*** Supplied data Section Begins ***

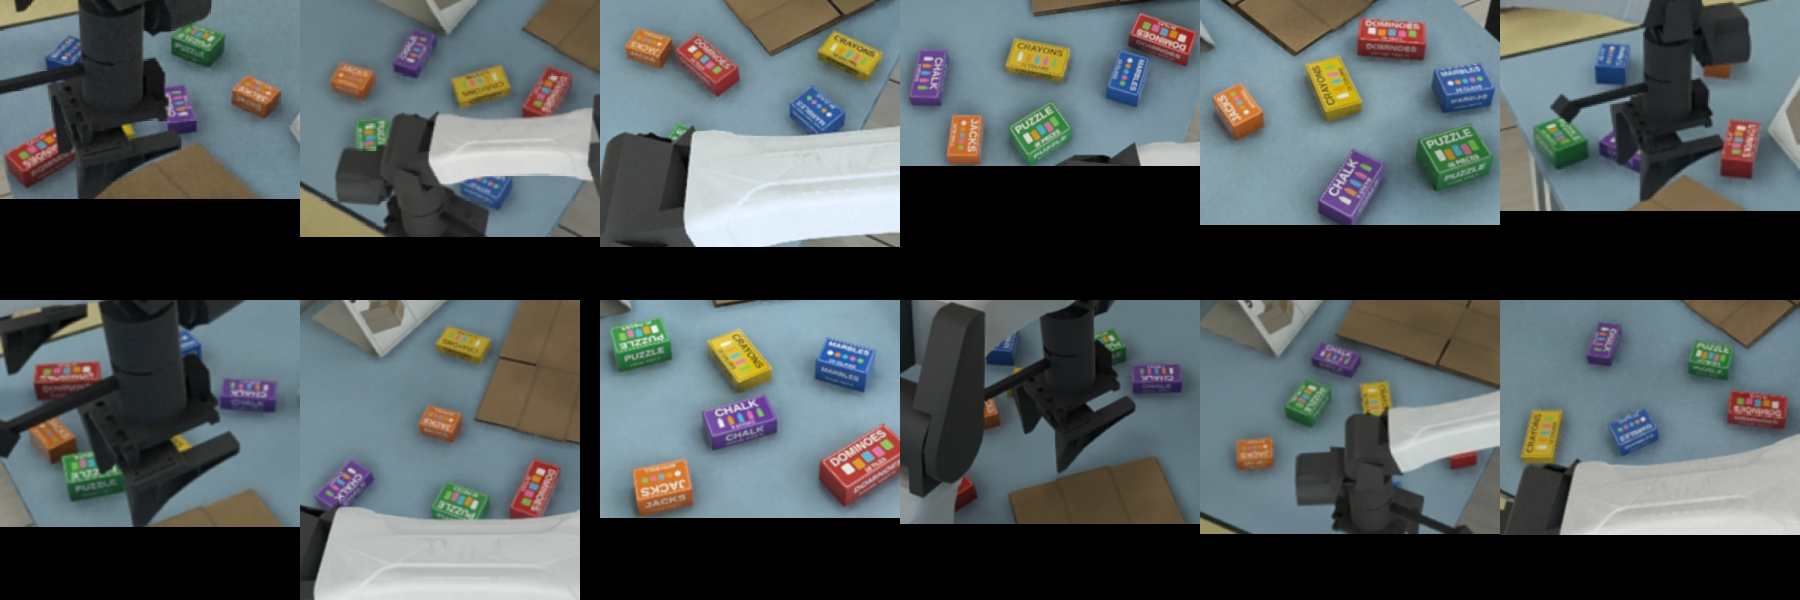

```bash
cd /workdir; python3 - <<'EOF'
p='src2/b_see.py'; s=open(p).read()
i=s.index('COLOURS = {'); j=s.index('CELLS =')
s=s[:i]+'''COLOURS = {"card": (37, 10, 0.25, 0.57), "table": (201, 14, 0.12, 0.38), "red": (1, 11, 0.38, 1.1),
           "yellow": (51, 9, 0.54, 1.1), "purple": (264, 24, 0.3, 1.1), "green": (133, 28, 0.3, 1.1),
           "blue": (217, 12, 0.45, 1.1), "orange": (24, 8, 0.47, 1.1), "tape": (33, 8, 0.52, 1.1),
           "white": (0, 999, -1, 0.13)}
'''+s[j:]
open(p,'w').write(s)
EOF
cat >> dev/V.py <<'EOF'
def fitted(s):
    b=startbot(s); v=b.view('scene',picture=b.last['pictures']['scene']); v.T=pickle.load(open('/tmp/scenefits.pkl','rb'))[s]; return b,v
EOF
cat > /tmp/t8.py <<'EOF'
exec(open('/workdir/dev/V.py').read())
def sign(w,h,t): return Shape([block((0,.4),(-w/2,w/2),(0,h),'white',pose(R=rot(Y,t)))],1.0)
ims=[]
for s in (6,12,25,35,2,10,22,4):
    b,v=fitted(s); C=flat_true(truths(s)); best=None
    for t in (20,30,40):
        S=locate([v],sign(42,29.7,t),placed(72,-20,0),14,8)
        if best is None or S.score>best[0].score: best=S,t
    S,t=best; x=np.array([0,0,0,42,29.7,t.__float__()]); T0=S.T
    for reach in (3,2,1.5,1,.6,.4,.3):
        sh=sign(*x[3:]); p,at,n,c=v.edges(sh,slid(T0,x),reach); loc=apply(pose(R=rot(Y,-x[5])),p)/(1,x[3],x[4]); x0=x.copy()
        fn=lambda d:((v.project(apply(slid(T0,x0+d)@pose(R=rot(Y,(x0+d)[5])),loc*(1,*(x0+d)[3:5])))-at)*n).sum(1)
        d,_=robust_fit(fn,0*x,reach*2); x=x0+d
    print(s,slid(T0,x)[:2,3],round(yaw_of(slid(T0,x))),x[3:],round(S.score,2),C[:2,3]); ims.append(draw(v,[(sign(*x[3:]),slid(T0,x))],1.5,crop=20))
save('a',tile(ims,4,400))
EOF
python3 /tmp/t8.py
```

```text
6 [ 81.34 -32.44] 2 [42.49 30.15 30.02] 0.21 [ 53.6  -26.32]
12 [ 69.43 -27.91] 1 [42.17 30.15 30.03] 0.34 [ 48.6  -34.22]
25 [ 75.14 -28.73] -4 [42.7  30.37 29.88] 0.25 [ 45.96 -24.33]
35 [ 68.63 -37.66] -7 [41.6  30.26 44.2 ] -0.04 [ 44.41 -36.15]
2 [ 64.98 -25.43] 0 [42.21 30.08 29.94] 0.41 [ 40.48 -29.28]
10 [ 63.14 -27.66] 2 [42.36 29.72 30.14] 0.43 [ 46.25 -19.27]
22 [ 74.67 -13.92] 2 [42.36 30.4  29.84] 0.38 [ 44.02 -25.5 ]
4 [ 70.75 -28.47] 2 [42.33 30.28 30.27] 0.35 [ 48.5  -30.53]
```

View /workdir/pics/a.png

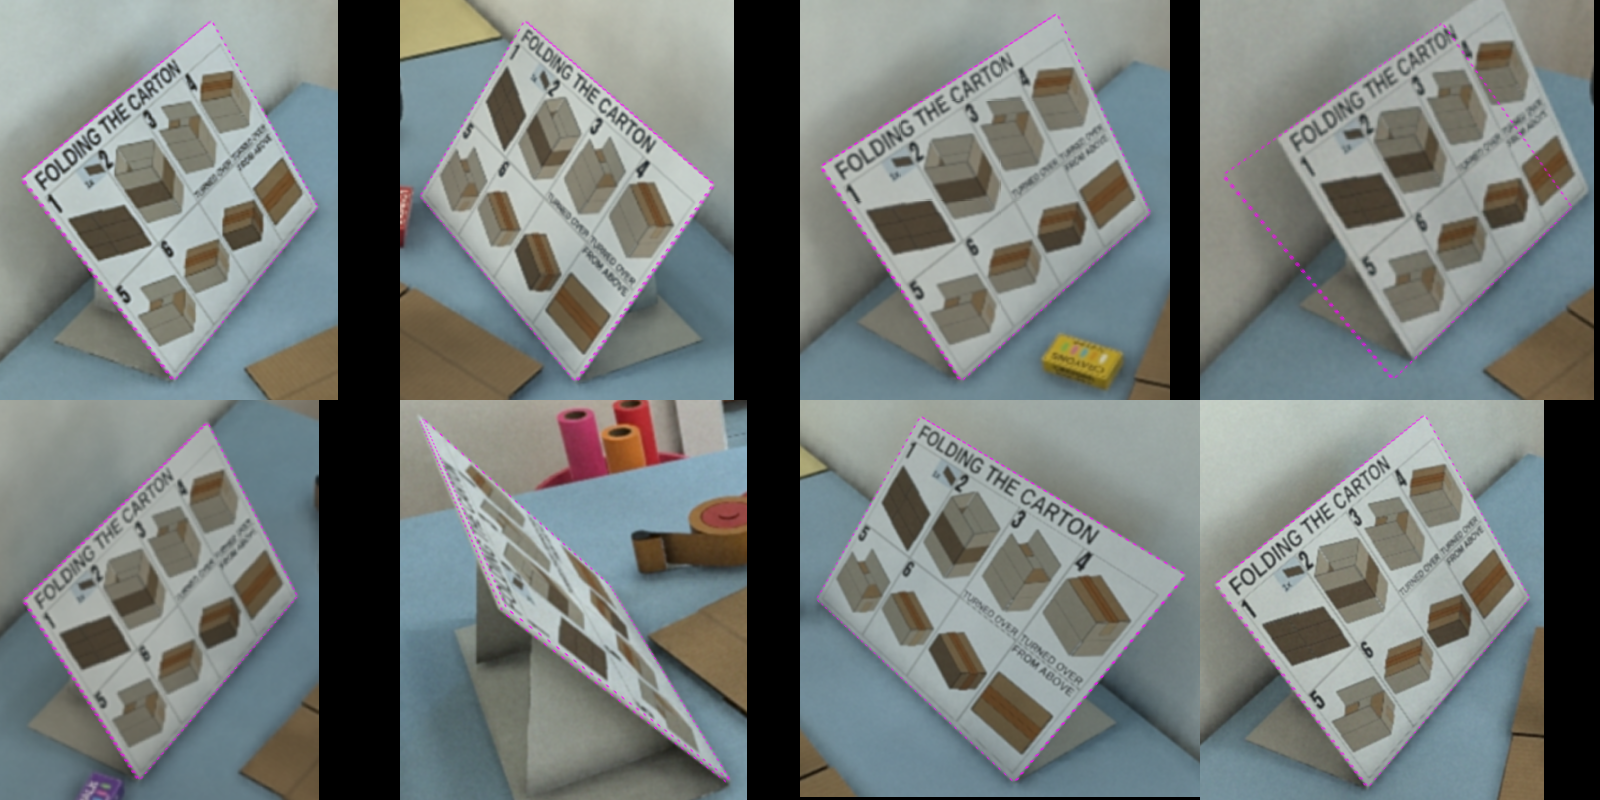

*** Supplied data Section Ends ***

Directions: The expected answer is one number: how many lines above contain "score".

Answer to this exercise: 2